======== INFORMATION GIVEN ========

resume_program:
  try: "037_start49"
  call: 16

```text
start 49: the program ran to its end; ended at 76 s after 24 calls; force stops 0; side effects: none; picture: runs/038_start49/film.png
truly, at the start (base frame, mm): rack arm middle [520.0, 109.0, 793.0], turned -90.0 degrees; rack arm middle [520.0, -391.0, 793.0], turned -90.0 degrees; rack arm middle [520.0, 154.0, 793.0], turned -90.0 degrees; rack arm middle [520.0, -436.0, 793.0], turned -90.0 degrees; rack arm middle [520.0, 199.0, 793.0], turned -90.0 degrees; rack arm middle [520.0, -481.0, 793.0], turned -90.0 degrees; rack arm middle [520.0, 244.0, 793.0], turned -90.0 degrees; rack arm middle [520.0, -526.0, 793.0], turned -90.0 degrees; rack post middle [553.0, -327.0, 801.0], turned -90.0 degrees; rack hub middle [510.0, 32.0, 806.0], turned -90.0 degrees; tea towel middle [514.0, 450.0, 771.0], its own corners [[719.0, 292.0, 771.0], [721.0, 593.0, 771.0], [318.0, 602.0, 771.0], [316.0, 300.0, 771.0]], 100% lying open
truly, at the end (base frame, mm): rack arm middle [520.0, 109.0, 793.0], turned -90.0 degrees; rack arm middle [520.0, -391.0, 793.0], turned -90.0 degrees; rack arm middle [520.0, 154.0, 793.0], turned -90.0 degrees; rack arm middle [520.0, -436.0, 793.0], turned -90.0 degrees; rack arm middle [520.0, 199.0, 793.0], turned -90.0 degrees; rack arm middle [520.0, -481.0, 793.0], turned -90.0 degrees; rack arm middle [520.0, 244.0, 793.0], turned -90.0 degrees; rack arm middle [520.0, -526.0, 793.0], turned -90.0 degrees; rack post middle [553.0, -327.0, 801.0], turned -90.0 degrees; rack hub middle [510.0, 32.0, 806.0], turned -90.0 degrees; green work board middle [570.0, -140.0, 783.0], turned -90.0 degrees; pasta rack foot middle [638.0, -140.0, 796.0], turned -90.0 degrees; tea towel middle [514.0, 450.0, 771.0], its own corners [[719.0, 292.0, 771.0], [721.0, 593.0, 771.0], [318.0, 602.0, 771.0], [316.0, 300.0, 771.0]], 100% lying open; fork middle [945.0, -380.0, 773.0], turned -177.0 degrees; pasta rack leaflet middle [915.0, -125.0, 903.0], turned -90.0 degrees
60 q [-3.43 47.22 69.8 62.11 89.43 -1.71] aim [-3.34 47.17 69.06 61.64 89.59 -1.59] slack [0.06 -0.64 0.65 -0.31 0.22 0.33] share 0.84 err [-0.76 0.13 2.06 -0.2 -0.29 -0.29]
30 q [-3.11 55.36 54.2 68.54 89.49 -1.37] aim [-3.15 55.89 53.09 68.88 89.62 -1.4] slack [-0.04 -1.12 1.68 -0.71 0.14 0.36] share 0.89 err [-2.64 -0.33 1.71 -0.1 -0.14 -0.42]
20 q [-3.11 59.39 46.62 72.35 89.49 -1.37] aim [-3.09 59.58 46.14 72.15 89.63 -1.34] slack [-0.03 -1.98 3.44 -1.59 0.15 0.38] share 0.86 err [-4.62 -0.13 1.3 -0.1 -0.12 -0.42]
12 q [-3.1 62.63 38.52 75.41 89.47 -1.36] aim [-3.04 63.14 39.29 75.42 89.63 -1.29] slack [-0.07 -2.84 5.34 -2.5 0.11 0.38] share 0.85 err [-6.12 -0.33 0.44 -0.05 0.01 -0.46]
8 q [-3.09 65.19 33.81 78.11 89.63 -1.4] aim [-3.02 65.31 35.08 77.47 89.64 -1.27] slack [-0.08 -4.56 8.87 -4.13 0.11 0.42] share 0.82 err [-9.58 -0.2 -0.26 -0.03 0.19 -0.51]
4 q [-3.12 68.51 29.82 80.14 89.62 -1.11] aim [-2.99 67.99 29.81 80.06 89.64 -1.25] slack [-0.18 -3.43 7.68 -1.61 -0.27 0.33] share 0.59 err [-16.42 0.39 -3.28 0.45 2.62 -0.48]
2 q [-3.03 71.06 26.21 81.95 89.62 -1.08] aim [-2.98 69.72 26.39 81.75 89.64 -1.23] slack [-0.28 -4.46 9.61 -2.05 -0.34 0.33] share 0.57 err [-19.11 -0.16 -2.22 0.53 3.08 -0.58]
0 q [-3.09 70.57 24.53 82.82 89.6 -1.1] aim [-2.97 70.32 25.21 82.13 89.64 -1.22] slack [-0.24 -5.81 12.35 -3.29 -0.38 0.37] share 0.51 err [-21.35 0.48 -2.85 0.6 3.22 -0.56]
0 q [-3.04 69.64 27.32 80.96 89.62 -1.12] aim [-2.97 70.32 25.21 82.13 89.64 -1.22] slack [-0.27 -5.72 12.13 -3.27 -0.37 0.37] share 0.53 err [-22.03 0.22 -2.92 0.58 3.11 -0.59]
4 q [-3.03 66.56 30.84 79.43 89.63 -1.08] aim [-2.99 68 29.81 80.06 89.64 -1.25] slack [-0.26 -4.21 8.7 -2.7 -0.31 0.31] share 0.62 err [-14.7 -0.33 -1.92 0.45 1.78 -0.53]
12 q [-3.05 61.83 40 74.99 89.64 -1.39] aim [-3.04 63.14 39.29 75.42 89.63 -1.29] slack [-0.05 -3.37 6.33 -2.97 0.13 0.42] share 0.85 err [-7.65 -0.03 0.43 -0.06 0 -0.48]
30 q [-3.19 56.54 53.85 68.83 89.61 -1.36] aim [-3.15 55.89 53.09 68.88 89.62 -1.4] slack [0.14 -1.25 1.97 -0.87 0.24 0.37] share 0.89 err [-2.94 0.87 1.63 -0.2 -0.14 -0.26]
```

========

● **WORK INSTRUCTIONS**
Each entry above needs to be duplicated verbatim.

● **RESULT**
resume_program:
  try: "037_start49"
  call: 16

```text
start 49: the program ran to its end; ended at 76 s after 24 calls; force stops 0; side effects: none; picture: runs/038_start49/film.png
truly, at the start (base frame, mm): rack arm middle [520.0, 109.0, 793.0], turned -90.0 degrees; rack arm middle [520.0, -391.0, 793.0], turned -90.0 degrees; rack arm middle [520.0, 154.0, 793.0], turned -90.0 degrees; rack arm middle [520.0, -436.0, 793.0], turned -90.0 degrees; rack arm middle [520.0, 199.0, 793.0], turned -90.0 degrees; rack arm middle [520.0, -481.0, 793.0], turned -90.0 degrees; rack arm middle [520.0, 244.0, 793.0], turned -90.0 degrees; rack arm middle [520.0, -526.0, 793.0], turned -90.0 degrees; rack post middle [553.0, -327.0, 801.0], turned -90.0 degrees; rack hub middle [510.0, 32.0, 806.0], turned -90.0 degrees; tea towel middle [514.0, 450.0, 771.0], its own corners [[719.0, 292.0, 771.0], [721.0, 593.0, 771.0], [318.0, 602.0, 771.0], [316.0, 300.0, 771.0]], 100% lying open
truly, at the end (base frame, mm): rack arm middle [520.0, 109.0, 793.0], turned -90.0 degrees; rack arm middle [520.0, -391.0, 793.0], turned -90.0 degrees; rack arm middle [520.0, 154.0, 793.0], turned -90.0 degrees; rack arm middle [520.0, -436.0, 793.0], turned -90.0 degrees; rack arm middle [520.0, 199.0, 793.0], turned -90.0 degrees; rack arm middle [520.0, -481.0, 793.0], turned -90.0 degrees; rack arm middle [520.0, 244.0, 793.0], turned -90.0 degrees; rack arm middle [520.0, -526.0, 793.0], turned -90.0 degrees; rack post middle [553.0, -327.0, 801.0], turned -90.0 degrees; rack hub middle [510.0, 32.0, 806.0], turned -90.0 degrees; green work board middle [570.0, -140.0, 783.0], turned -90.0 degrees; pasta rack foot middle [638.0, -140.0, 796.0], turned -90.0 degrees; tea towel middle [514.0, 450.0, 771.0], its own corners [[719.0, 292.0, 771.0], [721.0, 593.0, 771.0], [318.0, 602.0, 771.0], [316.0, 300.0, 771.0]], 100% lying open; fork middle [945.0, -380.0, 773.0], turned -177.0 degrees; pasta rack leaflet middle [915.0, -125.0, 903.0], turned -90.0 degrees
60 q [-3.43 47.22 69.8 62.11 89.43 -1.71] aim [-3.34 47.17 69.06 61.64 89.59 -1.59] slack [0.06 -0.64 0.65 -0.31 0.22 0.33] share 0.84 err [-0.76 0.13 2.06 -0.2 -0.29 -0.29]
30 q [-3.11 55.36 54.2 68.54 89.49 -1.37] aim [-3.15 55.89 53.09 68.88 89.62 -1.4] slack [-0.04 -1.12 1.68 -0.71 0.14 0.36] share 0.89 err [-2.64 -0.33 1.71 -0.1 -0.14 -0.42]
20 q [-3.11 59.39 46.62 72.35 89.49 -1.37] aim [-3.09 59.58 46.14 72.15 89.63 -1.34] slack [-0.03 -1.98 3.44 -1.59 0.15 0.38] share 0.86 err [-4.62 -0.13 1.3 -0.1 -0.12 -0.42]
12 q [-3.1 62.63 38.52 75.41 89.47 -1.36] aim [-3.04 63.14 39.29 75.42 89.63 -1.29] slack [-0.07 -2.84 5.34 -2.5 0.11 0.38] share 0.85 err [-6.12 -0.33 0.44 -0.05 0.01 -0.46]
8 q [-3.09 65.19 33.81 78.11 89.63 -1.4] aim [-3.02 65.31 35.08 77.47 89.64 -1.27] slack [-0.08 -4.56 8.87 -4.13 0.11 0.42] share 0.82 err [-9.58 -0.2 -0.26 -0.03 0.19 -0.51]
4 q [-3.12 68.51 29.82 80.14 89.62 -1.11] aim [-2.99 67.99 29.81 80.06 89.64 -1.25] slack [-0.18 -3.43 7.68 -1.61 -0.27 0.33] share 0.59 err [-16.42 0.39 -3.28 0.45 2.62 -0.48]
2 q [-3.03 71.06 26.21 81.95 89.62 -1.08] aim [-2.98 69.72 26.39 81.75 89.64 -1.23] slack [-0.28 -4.46 9.61 -2.05 -0.34 0.33] share 0.57 err [-19.11 -0.16 -2.22 0.53 3.08 -0.58]
0 q [-3.09 70.57 24.53 82.82 89.6 -1.1] aim [-2.97 70.32 25.21 82.13 89.64 -1.22] slack [-0.24 -5.81 12.35 -3.29 -0.38 0.37] share 0.51 err [-21.35 0.48 -2.85 0.6 3.22 -0.56]
0 q [-3.04 69.64 27.32 80.96 89.62 -1.12] aim [-2.97 70.32 25.21 82.13 89.64 -1.22] slack [-0.27 -5.72 12.13 -3.27 -0.37 0.37] share 0.53 err [-22.03 0.22 -2.92 0.58 3.11 -0.59]
4 q [-3.03 66.56 30.84 79.43 89.63 -1.08] aim [-2.99 68 29.81 80.06 89.64 -1.25] slack [-0.26 -4.21 8.7 -2.7 -0.31 0.31] share 0.62 err [-14.7 -0.33 -1.92 0.45 1.78 -0.53]
12 q [-3.05 61.83 40 74.99 89.64 -1.39] aim [-3.04 63.14 39.29 75.42 89.63 -1.29] slack [-0.05 -3.37 6.33 -2.97 0.13 0.42] share 0.85 err [-7.65 -0.03 0.43 -0.06 0 -0.48]
30 q [-3.19 56.54 53.85 68.83 89.61 -1.36] aim [-3.15 55.89 53.09 68.88 89.62 -1.4] slack [0.14 -1.25 1.97 -0.87 0.24 0.37] share 0.89 err [-2.94 0.87 1.63 -0.2 -0.14 -0.26]
```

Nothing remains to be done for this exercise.